Well, if you look at this map, you can see that Vilna isn't too far away from Warsaw.

News arrived in Vilna of the uprising in the Warsaw Ghetto that we looked at last lesson, and this inspired the Jewish partisans, like the 20-year-old Hirsh Glick, to write more poetry and more songs about resistance, but really they needed weapons.

Collecting weapons was incredibly difficult and very dangerous, but slowly buying weapons or bribing people to give them weapons, stealing weapons, risking their lives every day for carrying or hiding weapons.

These partisans in Vilna were able to collect a very small stash.

Eventually, weapons were hidden all over the ghetto in Vilna, under beds, under floorboards, in the walls, in the roof.

The partisans were preparing to fight when they eventually knew that their ghetto would be emptied by the Germans.

Just as had happened in Warsaw.

So these resistance fighters, these partisans, were preparing to fight during the final closing, the final emptying of the ghetto.

No one knew when that was going to happen.

It could be in days, it could be in weeks, maybe even months.

And so every day the members of the Vilna partisans practised for self-defense.

And then one day, some Jews in the ghetto heard about the partisans.

They were worried.

They thought that if the Nazis discovered it, that all Jews in the ghetto would be punished and to save the other partisans and to save the other Jews in the ghetto, to avoid them being punished because of the partisans' plot, the leader of the partisans chose to give himself up to the Nazis, as if he was organising it by himself.

Well, eventually the day came.

In September, 1943, when the Nazis surrounded the ghetto to clear it of all of the Jews, either killing them there and then, or transporting them to be murdered in the death camps.

The partisans very reluctantly decided not to begin a fight to the death because they feared that the older Jewish men and women living in the ghetto might be killed in the fighting.

The only way out of the ghetto and into the forest was through the underground sewers.

Climbing their way through tunnels of human excrement.

The way to the forest was full of danger, not just through the sewers, but from the ghetto, those underground members were taken to cemeteries.

They hid in the cemeteries until it was safe to continue moving.

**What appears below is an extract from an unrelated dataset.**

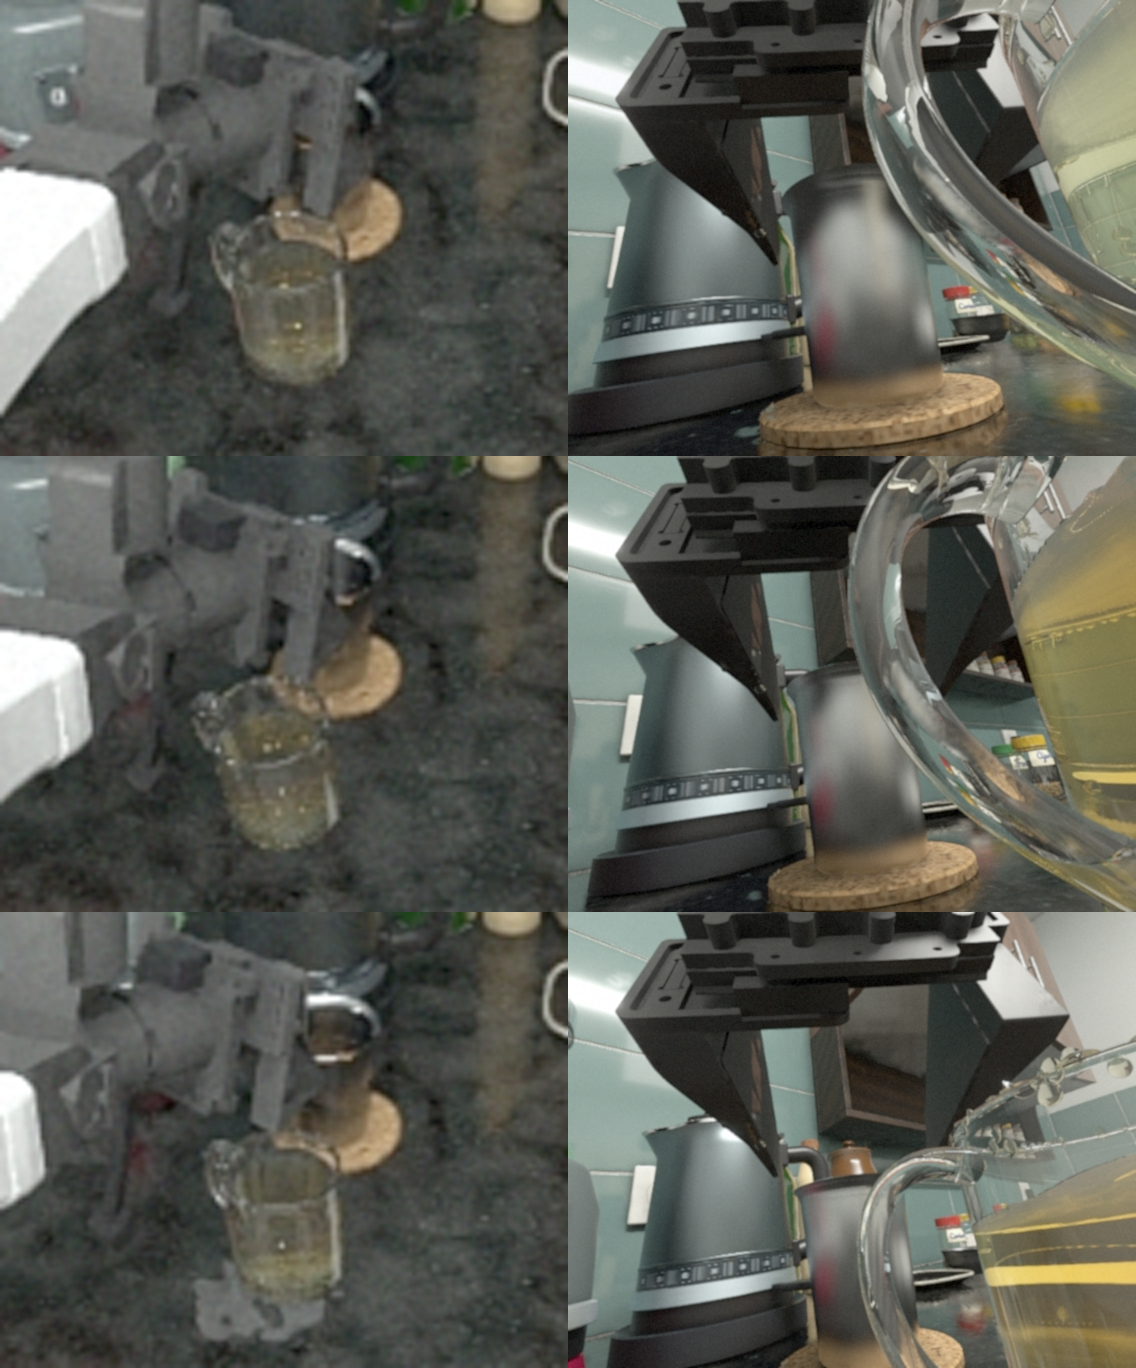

And from there, they marched from the cemeteries into the forests.

They walked only at night, just with the light of the moon.

One of the partisans describes their journey and I'm going to quote literally from his account of their journey.

He says, "During the day, we hid among the trees "and the shrubs, avoiding any unnecessary movement, "so we wouldn't encounter people "that were passing through the forests.

"If ordinary people had discovered us, "they might have called the Germans "or they might've let us go, "but we couldn't take the risk.

"We had to eat and we only had one way to get food, "steal it.

"We were armed and so when food supplies were low, "a partisan would take a team to a farmer's house, "knock on the door and inform the farmer "that this was a burglary "and that it was best for them to give us the food "so that we would not need to use our weapons.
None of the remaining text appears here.